I have been eyeing up the purple loostrife bath has been sitting on the floor of the studio for the past week because if not quite the inky black of the eucalyptus bath it is a dark charcoal now. I have been wondering whether the bath is better when it has been left giving the iron time to form the iron tannin complex that I understand gives the black. So today I put in 50g of merino tops and have left it heating gently. If you put a finger and thumb in it feels almost as though the bath is slightly thick and you can rub a black slime between your finger and thumb.

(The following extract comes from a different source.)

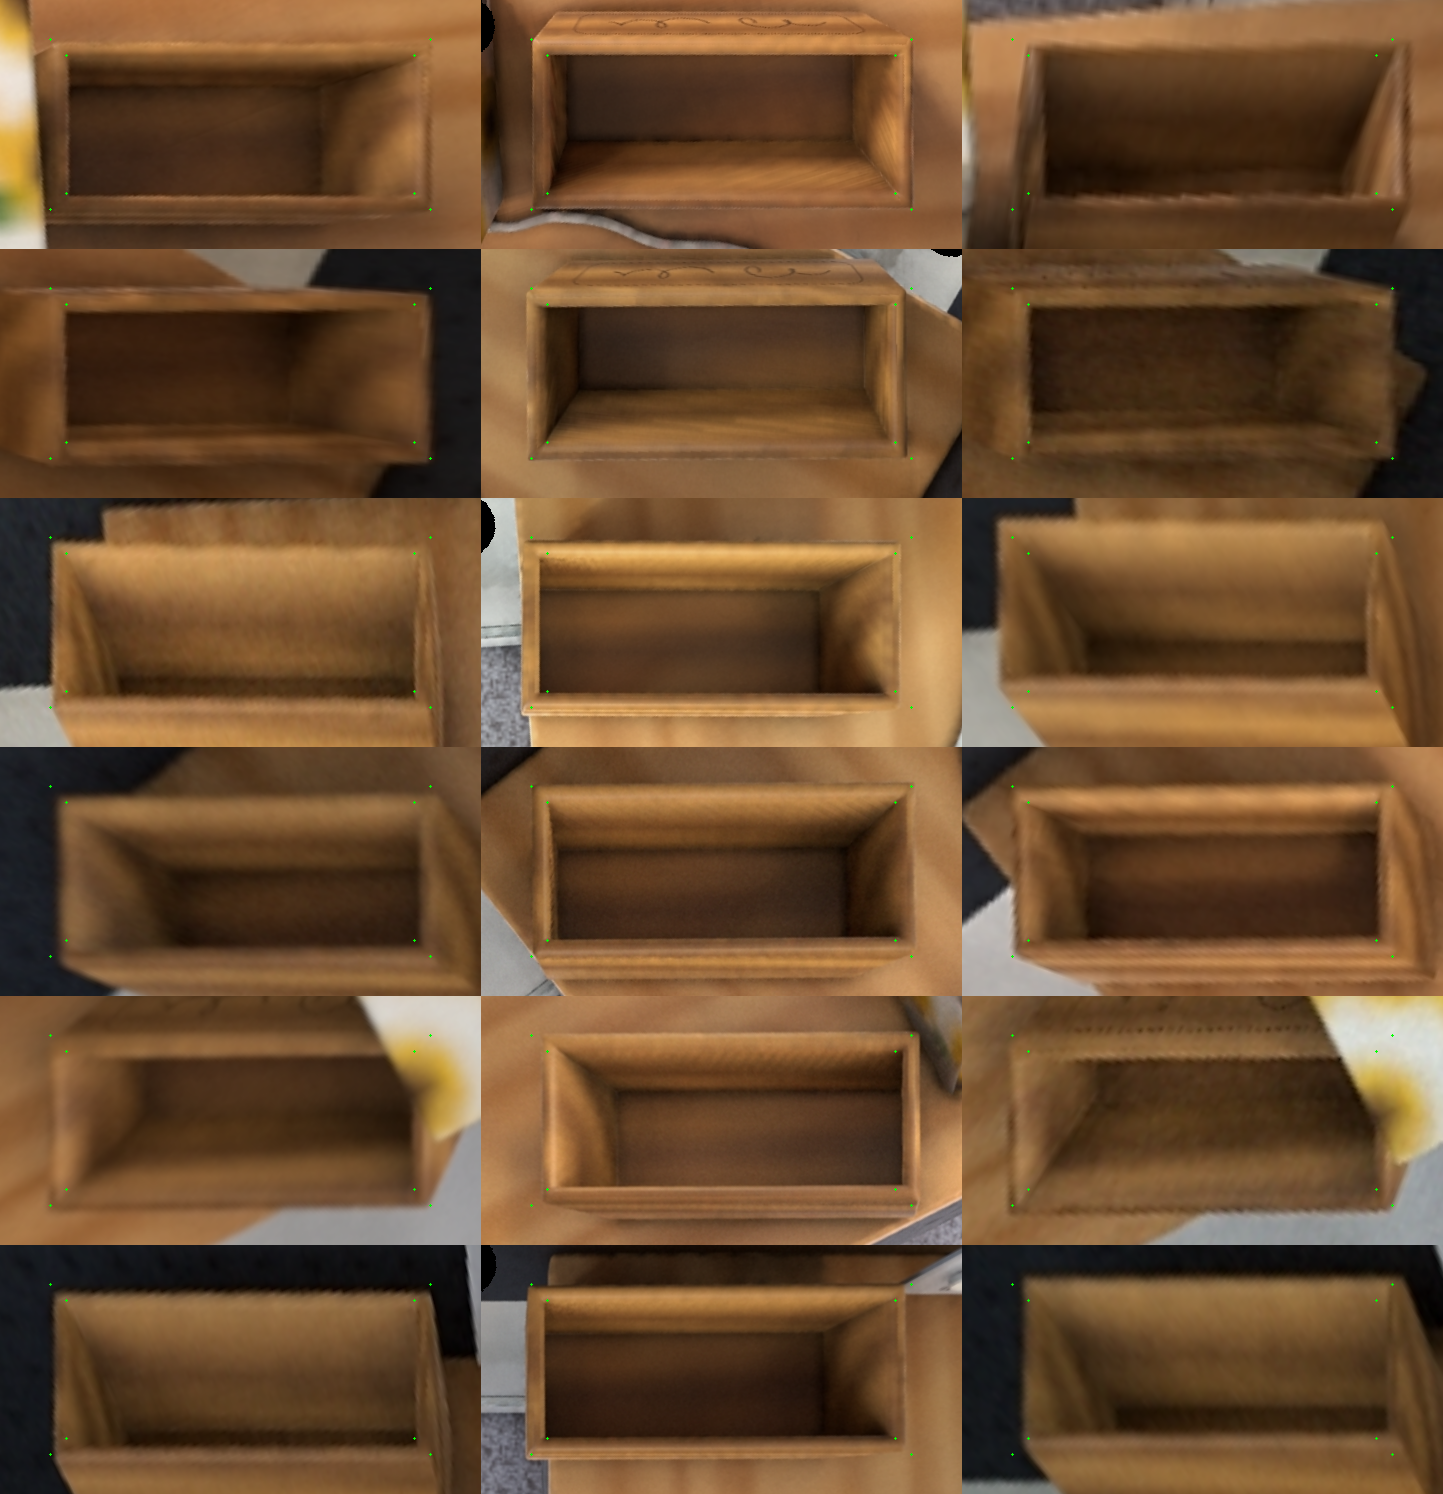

In answer to Leena's comment I have used logwood for black and have a very good recipe which Jenny Dean helped me develop and it gives an excellent black with iron ( I used it in my picture Rising Sun ) but I need a black for my medieval hat maker who can't use logwood and also because I want to see whether I can get the colours you are supposed to be able to get from such plants as Pl and elecampane. My final reason that my dye garden will be opened next year and I want a sample of every dye plant in the garden. My work may be cut out as Enys who does the garden has gone to America is meeting up with a professor of a botanical garden with a view to getting exotic seeds The dark green sounds very interesting and I shall try that as a dark green is so useful. Thanks Leena
In the meantime I decided so see whether I could get hold of any alder bark, none of my suppliers seemto have it, but my eye was caught by alderbuckthorn (Frangulaa Alnus)Much excited I looked up the name and found it is a variety of buckthorn not an alder and is not a dye I have used very much. As I browsed through the pages I found you could ferment the mature berries of buckthorn for a lightfast purple At this moment my thoughts digressed and I found myself remembering a time not so long either when I thought I knew a lot about natural dyeing. Now the more I do the less I seem to know. Anyway that is a digression . On reading about alder buckthorn I was interested to find that if fermented in beechwood ash lye it would give a madder type red. I dived into my dye box and found at the bottom a kilo of buckthorn bark-then I discovered you could do the same recipes with buckthorn bark as for alderbuckthorn So Dye bath 1 is 200g of buckthorn chips which I put into soak. The water went bright yellow immediately. Dyebath 2 is 200g of buckthorn covered with woodash lye.-2.2litres. This I then heated to 50degrees C hauled out a hot plate and placed it on it as the recipe said to cover the chips with warm wood ash lye ( it should be beech ash but I did not have it) for 8 days. This time the liquor turned bright red.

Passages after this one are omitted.